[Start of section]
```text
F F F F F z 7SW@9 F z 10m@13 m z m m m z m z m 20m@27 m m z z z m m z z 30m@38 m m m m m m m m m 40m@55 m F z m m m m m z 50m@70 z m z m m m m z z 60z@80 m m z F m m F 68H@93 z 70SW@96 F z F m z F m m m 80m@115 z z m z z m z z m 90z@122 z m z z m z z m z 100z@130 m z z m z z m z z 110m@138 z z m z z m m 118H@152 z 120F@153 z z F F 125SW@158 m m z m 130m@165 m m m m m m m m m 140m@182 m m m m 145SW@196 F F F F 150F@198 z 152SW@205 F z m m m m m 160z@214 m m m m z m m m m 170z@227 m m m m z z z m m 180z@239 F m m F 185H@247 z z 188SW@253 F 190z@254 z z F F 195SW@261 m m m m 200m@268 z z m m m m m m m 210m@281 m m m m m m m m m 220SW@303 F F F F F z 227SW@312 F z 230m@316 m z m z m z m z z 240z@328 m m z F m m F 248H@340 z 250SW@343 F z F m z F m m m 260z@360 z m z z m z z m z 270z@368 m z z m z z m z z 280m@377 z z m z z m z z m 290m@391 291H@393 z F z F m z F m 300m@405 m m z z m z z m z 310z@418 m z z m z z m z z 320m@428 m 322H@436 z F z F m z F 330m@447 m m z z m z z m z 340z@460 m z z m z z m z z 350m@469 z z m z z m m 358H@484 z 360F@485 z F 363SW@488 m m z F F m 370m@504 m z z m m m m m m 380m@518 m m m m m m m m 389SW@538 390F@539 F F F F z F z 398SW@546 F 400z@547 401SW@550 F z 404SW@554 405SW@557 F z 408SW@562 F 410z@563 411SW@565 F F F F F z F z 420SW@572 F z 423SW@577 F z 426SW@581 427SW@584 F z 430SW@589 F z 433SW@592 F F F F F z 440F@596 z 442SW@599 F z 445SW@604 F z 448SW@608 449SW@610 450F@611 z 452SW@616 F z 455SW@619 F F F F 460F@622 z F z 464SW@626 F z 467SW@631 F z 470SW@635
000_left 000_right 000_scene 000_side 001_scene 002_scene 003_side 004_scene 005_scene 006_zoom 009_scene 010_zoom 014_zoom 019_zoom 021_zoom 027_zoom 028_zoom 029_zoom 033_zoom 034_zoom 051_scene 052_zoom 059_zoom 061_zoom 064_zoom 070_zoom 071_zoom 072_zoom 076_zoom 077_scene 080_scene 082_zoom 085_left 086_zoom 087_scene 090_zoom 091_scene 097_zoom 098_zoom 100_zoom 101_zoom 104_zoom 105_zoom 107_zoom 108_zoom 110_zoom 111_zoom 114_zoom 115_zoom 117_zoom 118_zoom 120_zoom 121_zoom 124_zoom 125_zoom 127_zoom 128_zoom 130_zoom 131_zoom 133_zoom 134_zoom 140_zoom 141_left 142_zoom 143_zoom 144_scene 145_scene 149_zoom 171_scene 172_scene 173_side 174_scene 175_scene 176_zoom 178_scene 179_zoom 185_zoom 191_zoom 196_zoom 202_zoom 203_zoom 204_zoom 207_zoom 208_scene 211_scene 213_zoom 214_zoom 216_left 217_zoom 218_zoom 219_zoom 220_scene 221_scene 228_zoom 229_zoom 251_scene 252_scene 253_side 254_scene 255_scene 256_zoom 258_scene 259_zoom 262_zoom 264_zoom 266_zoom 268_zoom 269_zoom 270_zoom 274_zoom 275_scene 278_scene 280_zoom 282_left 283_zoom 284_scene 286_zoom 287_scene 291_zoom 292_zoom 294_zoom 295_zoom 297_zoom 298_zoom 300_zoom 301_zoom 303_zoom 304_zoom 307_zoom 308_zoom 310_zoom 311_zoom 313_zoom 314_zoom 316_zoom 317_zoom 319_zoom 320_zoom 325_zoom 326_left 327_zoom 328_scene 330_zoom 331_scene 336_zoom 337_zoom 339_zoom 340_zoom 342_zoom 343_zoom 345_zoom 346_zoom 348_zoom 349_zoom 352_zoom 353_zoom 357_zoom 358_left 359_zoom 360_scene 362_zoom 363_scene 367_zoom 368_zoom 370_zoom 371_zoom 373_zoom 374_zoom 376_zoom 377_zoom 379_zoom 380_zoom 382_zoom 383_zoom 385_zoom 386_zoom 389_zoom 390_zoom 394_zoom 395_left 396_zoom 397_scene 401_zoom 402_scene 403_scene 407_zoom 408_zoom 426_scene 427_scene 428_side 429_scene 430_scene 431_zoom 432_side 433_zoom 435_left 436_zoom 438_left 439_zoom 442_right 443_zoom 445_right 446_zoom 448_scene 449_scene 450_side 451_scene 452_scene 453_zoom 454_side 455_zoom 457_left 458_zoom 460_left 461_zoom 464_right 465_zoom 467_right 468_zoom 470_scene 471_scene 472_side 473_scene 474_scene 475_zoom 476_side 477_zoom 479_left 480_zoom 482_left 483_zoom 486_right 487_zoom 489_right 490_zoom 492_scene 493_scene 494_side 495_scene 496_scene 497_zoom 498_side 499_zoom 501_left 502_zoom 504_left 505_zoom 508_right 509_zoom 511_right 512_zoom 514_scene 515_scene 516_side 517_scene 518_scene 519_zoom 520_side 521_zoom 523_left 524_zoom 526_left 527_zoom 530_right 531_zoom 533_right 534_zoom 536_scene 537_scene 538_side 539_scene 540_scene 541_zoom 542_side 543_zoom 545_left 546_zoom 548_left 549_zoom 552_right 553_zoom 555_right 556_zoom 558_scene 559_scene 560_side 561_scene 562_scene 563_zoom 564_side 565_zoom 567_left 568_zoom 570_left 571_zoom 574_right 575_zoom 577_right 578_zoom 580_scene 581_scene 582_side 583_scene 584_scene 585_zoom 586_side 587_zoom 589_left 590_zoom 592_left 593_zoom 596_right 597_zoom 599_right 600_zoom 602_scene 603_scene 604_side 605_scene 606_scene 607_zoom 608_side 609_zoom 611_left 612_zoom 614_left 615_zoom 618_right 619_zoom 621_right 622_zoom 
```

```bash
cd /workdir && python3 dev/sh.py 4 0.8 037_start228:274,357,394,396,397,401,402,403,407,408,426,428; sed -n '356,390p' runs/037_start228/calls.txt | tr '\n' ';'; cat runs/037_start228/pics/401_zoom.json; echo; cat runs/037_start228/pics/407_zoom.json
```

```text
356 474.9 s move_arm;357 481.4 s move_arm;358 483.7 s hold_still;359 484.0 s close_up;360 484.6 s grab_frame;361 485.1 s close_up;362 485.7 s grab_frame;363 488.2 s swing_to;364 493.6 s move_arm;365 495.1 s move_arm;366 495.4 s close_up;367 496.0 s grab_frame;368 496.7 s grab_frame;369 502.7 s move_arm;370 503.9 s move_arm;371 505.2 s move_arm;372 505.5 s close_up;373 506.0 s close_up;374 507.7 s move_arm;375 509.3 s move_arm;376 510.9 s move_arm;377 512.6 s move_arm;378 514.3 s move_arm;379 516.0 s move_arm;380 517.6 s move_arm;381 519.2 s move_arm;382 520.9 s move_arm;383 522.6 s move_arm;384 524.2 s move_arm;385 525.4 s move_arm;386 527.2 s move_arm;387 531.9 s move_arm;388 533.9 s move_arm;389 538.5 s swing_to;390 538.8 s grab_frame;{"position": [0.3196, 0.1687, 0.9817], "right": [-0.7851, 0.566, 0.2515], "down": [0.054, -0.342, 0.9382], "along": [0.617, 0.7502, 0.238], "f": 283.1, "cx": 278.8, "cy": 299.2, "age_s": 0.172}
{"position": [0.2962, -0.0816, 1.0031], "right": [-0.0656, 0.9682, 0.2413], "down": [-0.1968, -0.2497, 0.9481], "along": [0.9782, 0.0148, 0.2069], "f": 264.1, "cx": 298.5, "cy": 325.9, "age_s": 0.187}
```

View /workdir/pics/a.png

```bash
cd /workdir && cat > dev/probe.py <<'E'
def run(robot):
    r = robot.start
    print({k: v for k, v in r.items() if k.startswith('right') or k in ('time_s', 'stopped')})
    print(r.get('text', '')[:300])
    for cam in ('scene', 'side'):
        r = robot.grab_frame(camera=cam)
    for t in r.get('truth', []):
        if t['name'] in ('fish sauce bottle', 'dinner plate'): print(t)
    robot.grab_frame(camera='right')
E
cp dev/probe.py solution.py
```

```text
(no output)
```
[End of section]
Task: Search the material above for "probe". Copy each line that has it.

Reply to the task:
cd /workdir && cat > dev/probe.py <<'E'
cp dev/probe.py solution.py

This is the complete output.